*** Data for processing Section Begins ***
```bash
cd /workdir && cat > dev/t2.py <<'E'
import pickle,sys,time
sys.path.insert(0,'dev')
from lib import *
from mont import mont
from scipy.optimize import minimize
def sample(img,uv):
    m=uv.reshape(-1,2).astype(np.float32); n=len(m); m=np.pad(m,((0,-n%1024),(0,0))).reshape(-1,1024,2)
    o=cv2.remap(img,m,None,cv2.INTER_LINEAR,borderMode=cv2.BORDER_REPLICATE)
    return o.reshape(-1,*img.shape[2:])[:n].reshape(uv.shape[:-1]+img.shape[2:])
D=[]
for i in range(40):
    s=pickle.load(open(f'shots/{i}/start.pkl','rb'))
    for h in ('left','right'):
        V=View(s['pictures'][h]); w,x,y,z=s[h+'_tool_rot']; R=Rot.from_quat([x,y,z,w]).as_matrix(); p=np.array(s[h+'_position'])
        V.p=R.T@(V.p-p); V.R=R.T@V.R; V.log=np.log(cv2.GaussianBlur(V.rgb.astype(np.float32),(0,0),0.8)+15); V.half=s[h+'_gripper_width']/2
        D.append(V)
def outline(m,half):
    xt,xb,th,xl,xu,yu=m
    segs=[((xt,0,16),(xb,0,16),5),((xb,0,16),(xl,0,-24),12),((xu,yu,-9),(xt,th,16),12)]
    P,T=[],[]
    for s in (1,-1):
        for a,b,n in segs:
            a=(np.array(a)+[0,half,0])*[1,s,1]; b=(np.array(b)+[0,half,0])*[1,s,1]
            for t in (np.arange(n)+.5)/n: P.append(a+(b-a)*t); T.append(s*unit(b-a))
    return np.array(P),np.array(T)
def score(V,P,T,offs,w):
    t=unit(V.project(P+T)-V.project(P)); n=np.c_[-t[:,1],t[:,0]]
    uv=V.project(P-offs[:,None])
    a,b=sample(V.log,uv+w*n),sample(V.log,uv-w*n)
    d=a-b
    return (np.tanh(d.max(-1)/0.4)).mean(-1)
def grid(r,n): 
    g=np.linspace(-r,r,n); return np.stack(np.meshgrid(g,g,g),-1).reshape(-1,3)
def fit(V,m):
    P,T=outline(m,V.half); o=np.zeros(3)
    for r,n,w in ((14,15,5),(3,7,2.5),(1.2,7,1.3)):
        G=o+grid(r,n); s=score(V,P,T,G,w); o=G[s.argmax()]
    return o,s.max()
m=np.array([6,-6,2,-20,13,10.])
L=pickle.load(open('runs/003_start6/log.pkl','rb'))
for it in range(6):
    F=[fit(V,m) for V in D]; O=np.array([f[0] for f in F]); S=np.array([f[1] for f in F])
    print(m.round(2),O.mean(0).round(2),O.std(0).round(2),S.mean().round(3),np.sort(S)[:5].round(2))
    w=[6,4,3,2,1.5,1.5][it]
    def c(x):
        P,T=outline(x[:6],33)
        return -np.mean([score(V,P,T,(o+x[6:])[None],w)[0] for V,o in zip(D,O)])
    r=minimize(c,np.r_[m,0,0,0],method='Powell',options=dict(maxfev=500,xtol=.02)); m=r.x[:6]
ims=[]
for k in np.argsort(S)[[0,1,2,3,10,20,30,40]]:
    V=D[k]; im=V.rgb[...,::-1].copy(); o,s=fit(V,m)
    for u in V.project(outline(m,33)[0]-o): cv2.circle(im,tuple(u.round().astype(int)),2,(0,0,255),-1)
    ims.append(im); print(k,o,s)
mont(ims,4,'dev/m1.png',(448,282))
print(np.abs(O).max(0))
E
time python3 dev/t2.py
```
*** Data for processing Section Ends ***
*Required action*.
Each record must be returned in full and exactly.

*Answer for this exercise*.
```bash
cd /workdir && cat > dev/t2.py <<'E'
import pickle,sys,time
sys.path.insert(0,'dev')
from lib import *
from mont import mont
from scipy.optimize import minimize
def sample(img,uv):
    m=uv.reshape(-1,2).astype(np.float32); n=len(m); m=np.pad(m,((0,-n%1024),(0,0))).reshape(-1,1024,2)
    o=cv2.remap(img,m,None,cv2.INTER_LINEAR,borderMode=cv2.BORDER_REPLICATE)
    return o.reshape(-1,*img.shape[2:])[:n].reshape(uv.shape[:-1]+img.shape[2:])
D=[]
for i in range(40):
    s=pickle.load(open(f'shots/{i}/start.pkl','rb'))
    for h in ('left','right'):
        V=View(s['pictures'][h]); w,x,y,z=s[h+'_tool_rot']; R=Rot.from_quat([x,y,z,w]).as_matrix(); p=np.array(s[h+'_position'])
        V.p=R.T@(V.p-p); V.R=R.T@V.R; V.log=np.log(cv2.GaussianBlur(V.rgb.astype(np.float32),(0,0),0.8)+15); V.half=s[h+'_gripper_width']/2
        D.append(V)
def outline(m,half):
    xt,xb,th,xl,xu,yu=m
    segs=[((xt,0,16),(xb,0,16),5),((xb,0,16),(xl,0,-24),12),((xu,yu,-9),(xt,th,16),12)]
    P,T=[],[]
    for s in (1,-1):
        for a,b,n in segs:
            a=(np.array(a)+[0,half,0])*[1,s,1]; b=(np.array(b)+[0,half,0])*[1,s,1]
            for t in (np.arange(n)+.5)/n: P.append(a+(b-a)*t); T.append(s*unit(b-a))
    return np.array(P),np.array(T)
def score(V,P,T,offs,w):
    t=unit(V.project(P+T)-V.project(P)); n=np.c_[-t[:,1],t[:,0]]
    uv=V.project(P-offs[:,None])
    a,b=sample(V.log,uv+w*n),sample(V.log,uv-w*n)
    d=a-b
    return (np.tanh(d.max(-1)/0.4)).mean(-1)
def grid(r,n): 
    g=np.linspace(-r,r,n); return np.stack(np.meshgrid(g,g,g),-1).reshape(-1,3)
def fit(V,m):
    P,T=outline(m,V.half); o=np.zeros(3)
    for r,n,w in ((14,15,5),(3,7,2.5),(1.2,7,1.3)):
        G=o+grid(r,n); s=score(V,P,T,G,w); o=G[s.argmax()]
    return o,s.max()
m=np.array([6,-6,2,-20,13,10.])
L=pickle.load(open('runs/003_start6/log.pkl','rb'))
for it in range(6):
    F=[fit(V,m) for V in D]; O=np.array([f[0] for f in F]); S=np.array([f[1] for f in F])
    print(m.round(2),O.mean(0).round(2),O.std(0).round(2),S.mean().round(3),np.sort(S)[:5].round(2))
    w=[6,4,3,2,1.5,1.5][it]
    def c(x):
        P,T=outline(x[:6],33)
        return -np.mean([score(V,P,T,(o+x[6:])[None],w)[0] for V,o in zip(D,O)])
    r=minimize(c,np.r_[m,0,0,0],method='Powell',options=dict(maxfev=500,xtol=.02)); m=r.x[:6]
ims=[]
for k in np.argsort(S)[[0,1,2,3,10,20,30,40]]:
    V=D[k]; im=V.rgb[...,::-1].copy(); o,s=fit(V,m)
    for u in V.project(outline(m,33)[0]-o): cv2.circle(im,tuple(u.round().astype(int)),2,(0,0,255),-1)
    ims.append(im); print(k,o,s)
mont(ims,4,'dev/m1.png',(448,282))
print(np.abs(O).max(0))
E
time python3 dev/t2.py
```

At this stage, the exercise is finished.